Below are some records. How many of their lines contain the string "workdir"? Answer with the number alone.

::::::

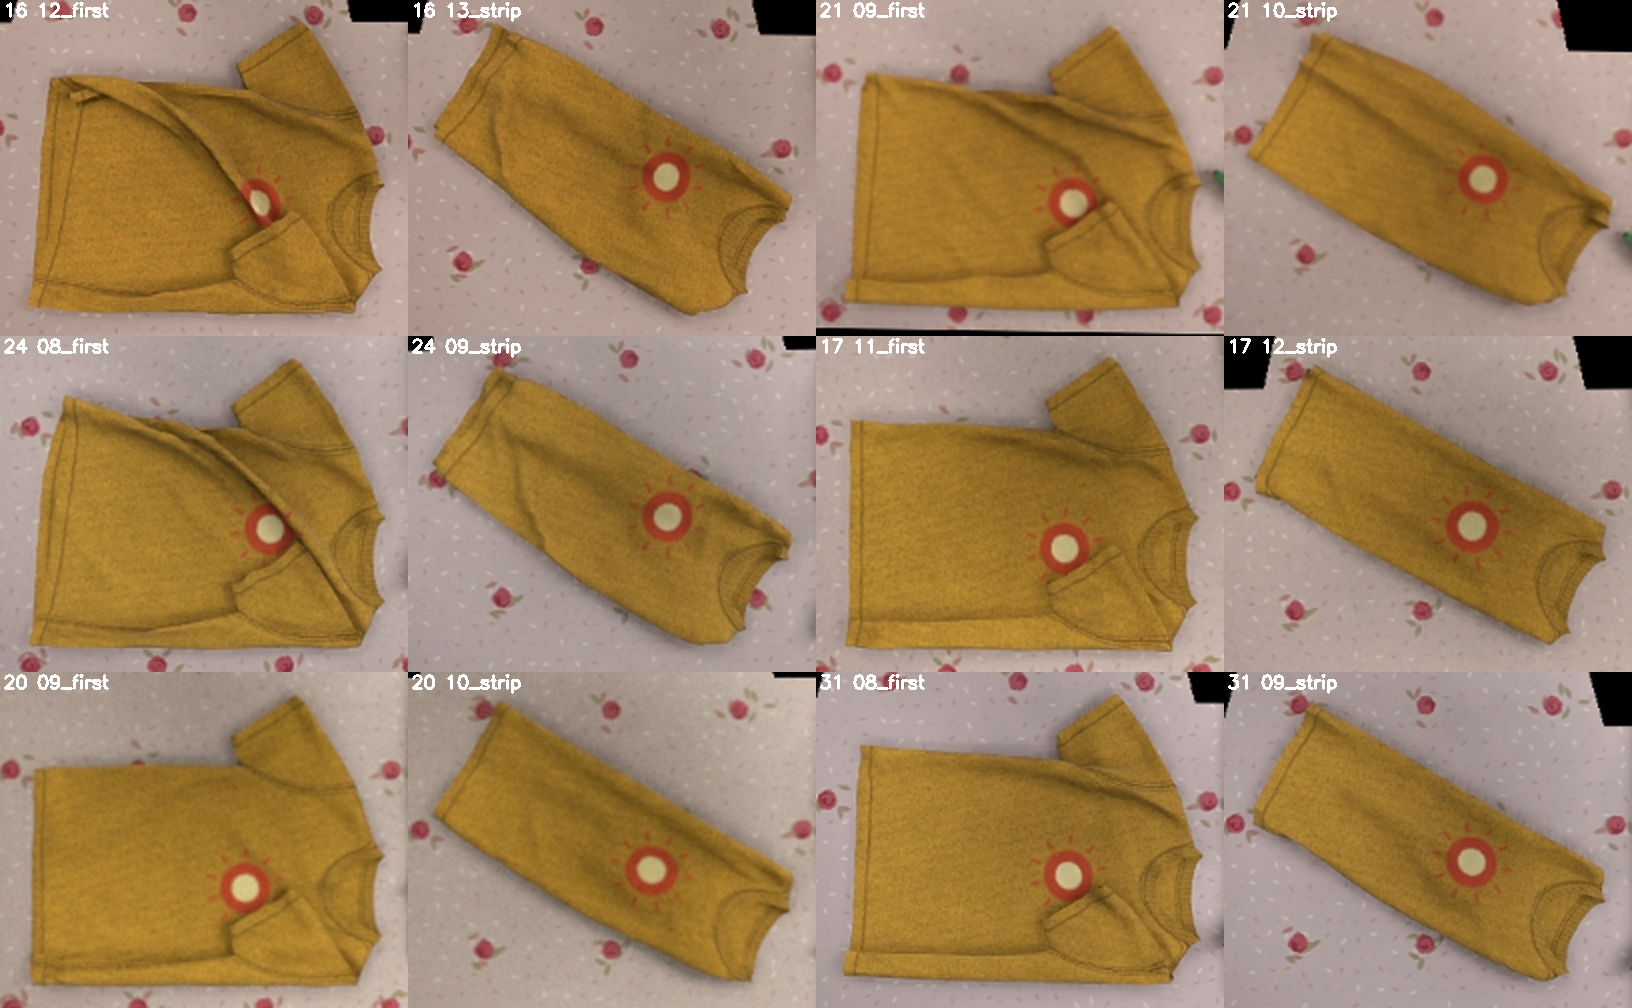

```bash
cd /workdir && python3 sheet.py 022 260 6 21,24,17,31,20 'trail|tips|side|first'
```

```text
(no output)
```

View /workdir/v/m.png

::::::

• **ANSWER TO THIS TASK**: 2